On the Gaudin model of type G$_2$

TL;DR

This paper explores the Gaudin model of type G2, providing explicit solutions to Bethe ansatz equations, proving completeness in certain cases, and establishing a geometric correspondence with self-self-dual polynomial spaces.

Contribution

It introduces explicit Bethe ansatz solutions for G2, proves their completeness in specific tensor products, and links the spectrum to self-self-dual Grassmannian structures.

Findings

Explicit formulas for Bethe ansatz solutions

Completeness of Bethe ansatz in certain tensor products

Bijection between spectrum points and self-self-dual spaces

Abstract

We derive a number of results related to the Gaudin model associated to the simple Lie algebra of type G$_2$. We compute explicit formulas for solutions of the Bethe ansatz equations associated to the tensor product of an arbitrary finite-dimensional irreducible module and the vector representation.
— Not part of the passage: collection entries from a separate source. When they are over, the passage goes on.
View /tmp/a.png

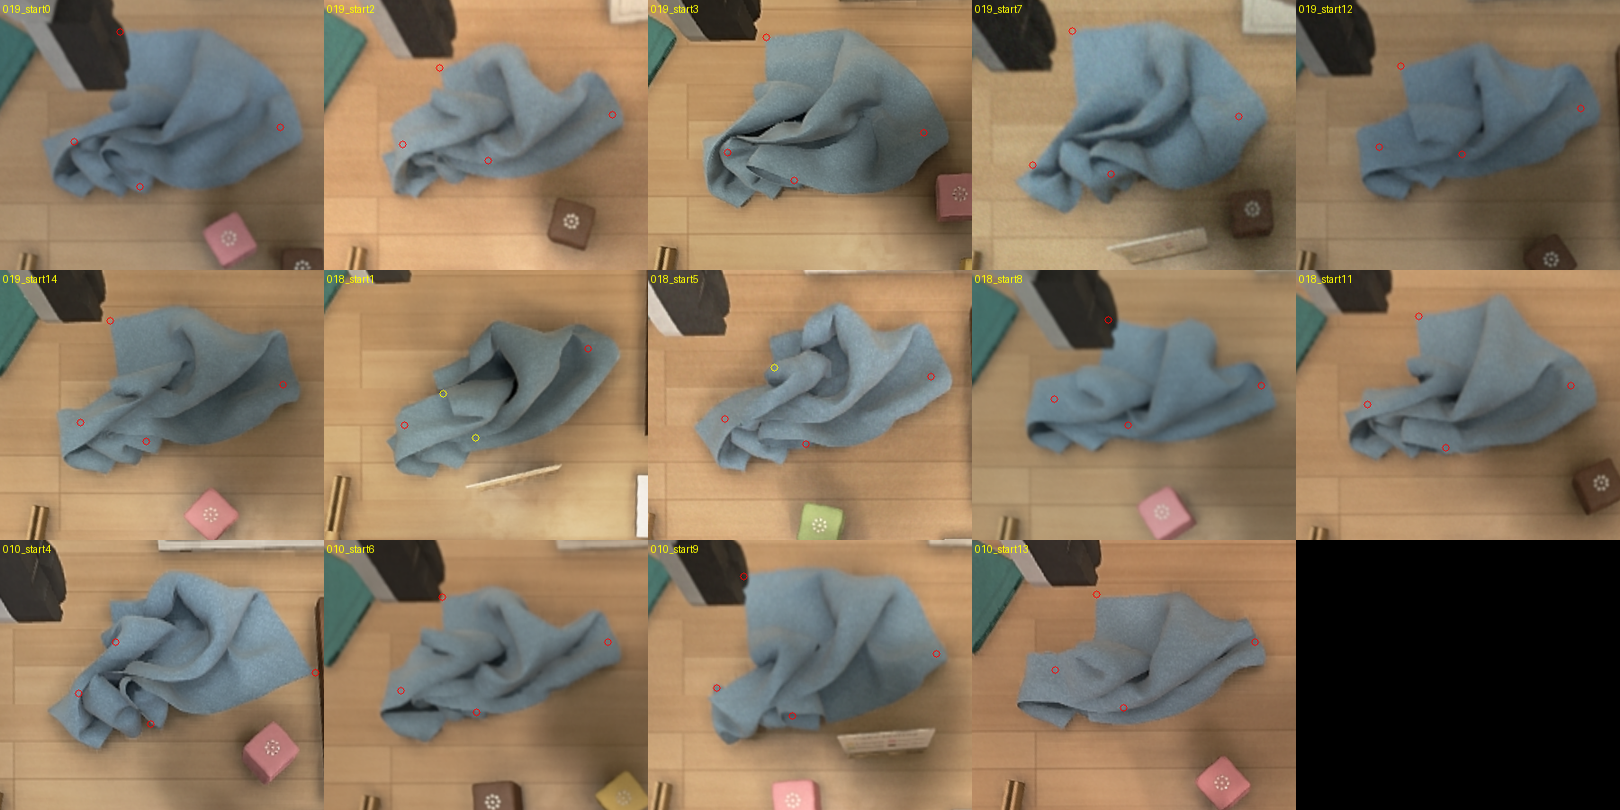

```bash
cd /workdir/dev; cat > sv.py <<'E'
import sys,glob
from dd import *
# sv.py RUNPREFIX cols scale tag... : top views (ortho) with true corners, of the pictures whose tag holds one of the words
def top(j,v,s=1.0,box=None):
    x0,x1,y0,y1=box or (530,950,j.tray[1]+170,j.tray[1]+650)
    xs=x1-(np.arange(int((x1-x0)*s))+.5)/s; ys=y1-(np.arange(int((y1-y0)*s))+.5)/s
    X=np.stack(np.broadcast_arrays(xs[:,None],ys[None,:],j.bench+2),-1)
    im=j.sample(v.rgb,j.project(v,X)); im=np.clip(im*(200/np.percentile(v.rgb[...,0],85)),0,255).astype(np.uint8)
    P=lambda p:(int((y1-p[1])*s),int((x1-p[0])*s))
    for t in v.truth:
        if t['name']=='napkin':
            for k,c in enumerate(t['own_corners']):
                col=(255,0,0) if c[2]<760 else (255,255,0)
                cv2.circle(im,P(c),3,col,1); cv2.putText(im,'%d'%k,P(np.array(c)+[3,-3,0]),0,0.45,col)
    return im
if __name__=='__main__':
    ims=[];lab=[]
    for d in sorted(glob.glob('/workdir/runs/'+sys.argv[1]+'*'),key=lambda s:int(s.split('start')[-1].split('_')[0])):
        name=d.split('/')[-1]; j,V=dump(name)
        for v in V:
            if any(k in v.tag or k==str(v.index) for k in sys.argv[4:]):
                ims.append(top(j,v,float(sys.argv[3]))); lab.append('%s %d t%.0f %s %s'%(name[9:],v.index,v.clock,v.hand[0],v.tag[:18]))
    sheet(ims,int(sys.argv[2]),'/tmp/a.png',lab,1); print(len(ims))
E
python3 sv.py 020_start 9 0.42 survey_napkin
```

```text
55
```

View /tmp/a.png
We use this result to show that the Bethe ansatz is complete in any tensor product where all but one factor are vector representations and the evaluation parameters are generic. We show that the points of the spectrum of the Gaudin model in type G$_2$ are in a bijective correspondence with self-self-dual spaces of polynomials. We study the set of all self-self-dual spaces - the self-self-dual Grassmannian. We establish a stratification of the self-self-dual Grassmannian with the strata labeled by unordered sets of dominant integral weights and unordered sets of nonnegative integers, satisfying certain explicit conditions. We describe closures of the strata in terms of representation theory.